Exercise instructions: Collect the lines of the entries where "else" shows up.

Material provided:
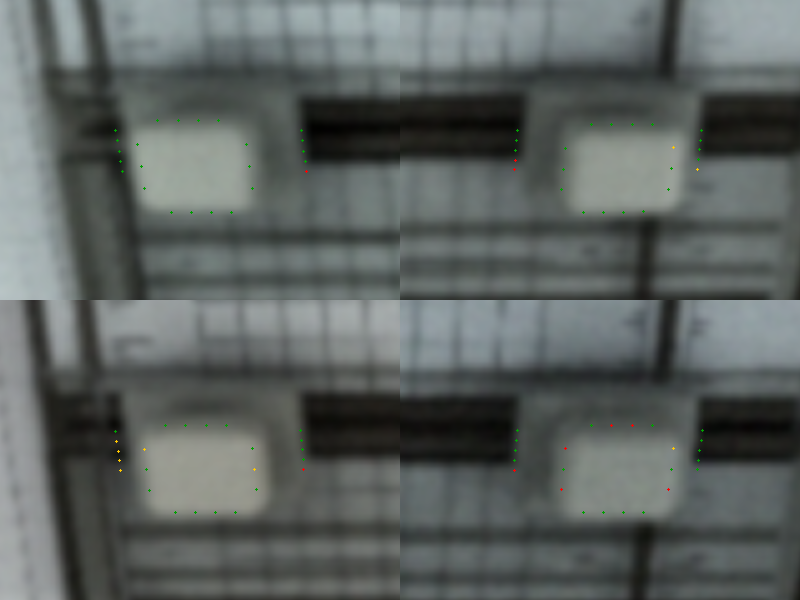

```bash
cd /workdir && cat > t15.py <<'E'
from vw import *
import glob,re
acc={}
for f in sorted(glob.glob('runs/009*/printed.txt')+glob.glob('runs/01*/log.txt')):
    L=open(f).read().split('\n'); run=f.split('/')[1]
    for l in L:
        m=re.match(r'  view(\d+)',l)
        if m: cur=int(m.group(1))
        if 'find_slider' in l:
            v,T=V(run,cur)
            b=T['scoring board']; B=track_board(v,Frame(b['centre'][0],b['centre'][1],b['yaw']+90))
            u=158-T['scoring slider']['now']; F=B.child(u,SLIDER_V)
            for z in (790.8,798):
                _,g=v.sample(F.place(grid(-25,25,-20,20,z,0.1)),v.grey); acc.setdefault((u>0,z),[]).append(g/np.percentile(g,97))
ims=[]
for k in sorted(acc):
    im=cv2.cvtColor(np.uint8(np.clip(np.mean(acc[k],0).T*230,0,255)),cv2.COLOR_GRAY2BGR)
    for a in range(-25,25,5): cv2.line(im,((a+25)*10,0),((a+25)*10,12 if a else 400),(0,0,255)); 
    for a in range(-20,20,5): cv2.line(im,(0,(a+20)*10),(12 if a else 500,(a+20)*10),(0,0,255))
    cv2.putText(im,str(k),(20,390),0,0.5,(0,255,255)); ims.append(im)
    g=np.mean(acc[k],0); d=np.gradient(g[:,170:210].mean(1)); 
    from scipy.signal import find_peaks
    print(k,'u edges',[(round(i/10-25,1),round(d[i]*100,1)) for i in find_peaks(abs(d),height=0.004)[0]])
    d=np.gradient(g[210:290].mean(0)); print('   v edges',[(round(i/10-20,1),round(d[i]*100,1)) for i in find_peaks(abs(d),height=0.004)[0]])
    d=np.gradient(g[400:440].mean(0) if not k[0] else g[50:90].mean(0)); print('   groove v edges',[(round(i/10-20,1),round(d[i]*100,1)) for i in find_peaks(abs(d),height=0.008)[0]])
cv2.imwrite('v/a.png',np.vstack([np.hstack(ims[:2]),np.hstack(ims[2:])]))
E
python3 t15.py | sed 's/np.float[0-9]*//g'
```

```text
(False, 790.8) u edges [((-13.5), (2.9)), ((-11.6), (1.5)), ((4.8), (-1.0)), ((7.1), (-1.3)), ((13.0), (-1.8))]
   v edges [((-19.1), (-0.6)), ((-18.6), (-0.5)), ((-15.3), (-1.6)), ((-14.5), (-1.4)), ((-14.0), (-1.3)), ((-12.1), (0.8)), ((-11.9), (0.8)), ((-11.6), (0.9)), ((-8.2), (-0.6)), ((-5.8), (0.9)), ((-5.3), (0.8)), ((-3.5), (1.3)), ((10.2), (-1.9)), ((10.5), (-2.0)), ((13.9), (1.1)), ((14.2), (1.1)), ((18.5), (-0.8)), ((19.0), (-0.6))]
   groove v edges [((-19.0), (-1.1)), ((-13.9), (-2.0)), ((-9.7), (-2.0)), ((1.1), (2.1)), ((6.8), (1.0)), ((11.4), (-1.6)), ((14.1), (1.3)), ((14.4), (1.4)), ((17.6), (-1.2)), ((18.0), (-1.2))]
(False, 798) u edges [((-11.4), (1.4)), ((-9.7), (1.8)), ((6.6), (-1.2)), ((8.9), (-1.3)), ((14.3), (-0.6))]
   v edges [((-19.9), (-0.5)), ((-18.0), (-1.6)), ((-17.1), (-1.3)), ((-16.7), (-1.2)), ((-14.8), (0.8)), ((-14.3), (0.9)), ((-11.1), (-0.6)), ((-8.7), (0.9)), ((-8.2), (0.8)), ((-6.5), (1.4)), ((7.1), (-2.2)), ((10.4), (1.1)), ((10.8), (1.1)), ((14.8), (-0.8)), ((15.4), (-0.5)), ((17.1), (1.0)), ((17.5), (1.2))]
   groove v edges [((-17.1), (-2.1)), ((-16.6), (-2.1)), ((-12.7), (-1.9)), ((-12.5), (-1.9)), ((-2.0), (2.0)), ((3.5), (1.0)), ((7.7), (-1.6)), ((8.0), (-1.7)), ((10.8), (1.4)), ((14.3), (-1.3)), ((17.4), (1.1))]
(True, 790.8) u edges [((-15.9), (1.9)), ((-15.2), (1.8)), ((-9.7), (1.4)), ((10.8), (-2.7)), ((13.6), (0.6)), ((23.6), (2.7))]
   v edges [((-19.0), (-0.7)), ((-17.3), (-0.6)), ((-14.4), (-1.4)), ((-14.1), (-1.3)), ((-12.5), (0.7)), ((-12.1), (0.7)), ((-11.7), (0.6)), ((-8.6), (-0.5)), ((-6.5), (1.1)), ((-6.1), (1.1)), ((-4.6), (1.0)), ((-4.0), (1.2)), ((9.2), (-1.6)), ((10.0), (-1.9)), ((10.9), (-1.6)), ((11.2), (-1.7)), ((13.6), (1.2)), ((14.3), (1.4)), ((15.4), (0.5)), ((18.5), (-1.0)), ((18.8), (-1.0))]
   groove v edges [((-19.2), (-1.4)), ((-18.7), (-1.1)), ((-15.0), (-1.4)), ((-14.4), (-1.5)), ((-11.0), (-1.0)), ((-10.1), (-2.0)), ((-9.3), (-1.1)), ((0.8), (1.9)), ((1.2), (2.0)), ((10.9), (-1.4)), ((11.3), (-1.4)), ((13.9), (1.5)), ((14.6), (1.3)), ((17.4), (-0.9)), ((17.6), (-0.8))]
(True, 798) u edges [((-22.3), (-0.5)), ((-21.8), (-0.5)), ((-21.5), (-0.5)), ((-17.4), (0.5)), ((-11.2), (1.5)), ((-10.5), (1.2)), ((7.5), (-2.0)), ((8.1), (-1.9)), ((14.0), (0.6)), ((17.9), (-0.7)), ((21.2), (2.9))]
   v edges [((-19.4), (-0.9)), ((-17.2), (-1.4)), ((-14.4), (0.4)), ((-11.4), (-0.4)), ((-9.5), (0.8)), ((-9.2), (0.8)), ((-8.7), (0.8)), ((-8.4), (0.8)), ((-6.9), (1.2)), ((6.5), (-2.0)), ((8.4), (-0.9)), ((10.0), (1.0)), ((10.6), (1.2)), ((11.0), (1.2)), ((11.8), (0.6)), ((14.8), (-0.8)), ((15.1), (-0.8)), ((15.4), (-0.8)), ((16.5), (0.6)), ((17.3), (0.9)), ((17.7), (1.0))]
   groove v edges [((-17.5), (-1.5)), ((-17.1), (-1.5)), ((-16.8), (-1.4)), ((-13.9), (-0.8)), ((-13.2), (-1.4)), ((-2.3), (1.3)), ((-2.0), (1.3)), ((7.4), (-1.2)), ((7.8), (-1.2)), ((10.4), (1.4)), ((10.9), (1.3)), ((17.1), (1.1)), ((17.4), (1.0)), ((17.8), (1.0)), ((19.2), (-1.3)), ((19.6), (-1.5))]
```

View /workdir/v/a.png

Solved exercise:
    for a in range(-25,25,5): cv2.line(im,((a+25)*10,0),((a+25)*10,12 if a else 400),(0,0,255)); 
    for a in range(-20,20,5): cv2.line(im,(0,(a+20)*10),(12 if a else 500,(a+20)*10),(0,0,255))
    d=np.gradient(g[400:440].mean(0) if not k[0] else g[50:90].mean(0)); print('   groove v edges',[(round(i/10-20,1),round(d[i]*100,1)) for i in find_peaks(abs(d),height=0.008)[0]])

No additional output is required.